うなぎ屋の枠にとらわれず、ワクワクしてもらえるお店を

 アイドル時代とは異なり、うなぎ屋のオープンからはすべてを自分で決める日々。集客や売上げの責任も自分にのしかかってくる環境では「いいことも悪いこともすべて自分に返ってくる」と佐倉さんはいう。

「アイドル卒業と共に所属事務所も離れて、スタッフさんがスケジュールなどを決めてくれる環境は恵まれていたんだなと思いました。お店ではお客さんの反応がその場で返ってくることに、やりがいを感じています。鹿児島の師匠には定期的にうなぎのさばき方や焼き方などをビデオ通話でチェックしてもらい、抜き打ちで店舗に訪れることもあるので気を引き締めて営業しています(笑)」

 オープンから半年で、アイドルとしての「佐倉みき」を知っているかつてのファンも応援。うなぎ職人となってからの新規客も増え、SNSでは「うなぎの佃煮が好きだった父が脳こうそくになった」と明かすユーザーから思わぬDMが届き、願いをかなえるべく店舗の商品にはない「うなぎの佃煮」を新たに作った。

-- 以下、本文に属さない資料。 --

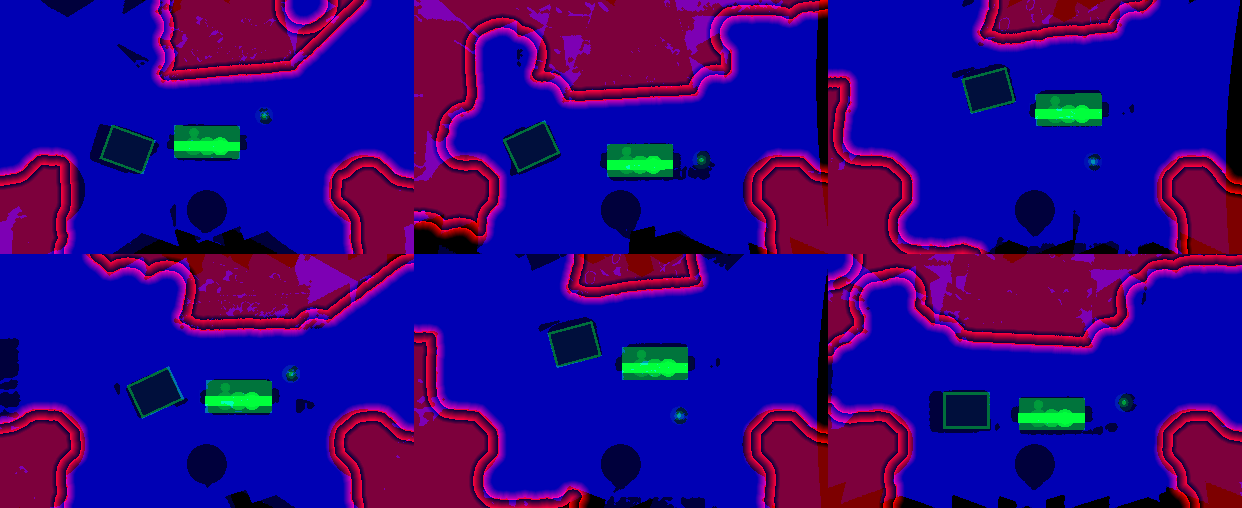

「昔から『人を楽しませたい、喜ばせたい』という気持ちが強くて。うなぎ屋ですが、お店では『肉の日』として新メニューの国産牛を使った自家製ローストビーフを出したり、いろいろとチャレンジしています。家族も応援してくれて。プレオープンの日には、うなぎが大好きな母が『おいしい』と言ってくれたし、兄はオープンから十数回も来るほどのリピーターになってくれたんです(笑)。イメージされるうなぎ屋の枠にとらわれず、お客さんにワクワクしてもらえるお店を目指します」

 うなぎ職人としても、経営者としても道半ば。いずれは「元アイドルがやっているうなぎ屋ではなく、おいしいうなぎ屋を調べたらたまたま店主が元アイドルだった」と、認知してもらいたいと目を輝かせる。将来的にはより多くの店舗展開、海外進出も視野に。鹿児島で活躍を見守る「師匠のような存在になれるくらい長く続けたい」と覚悟する佐倉さんは、今日もまた、炭火の煙に包まれながら板場に立ち続けている。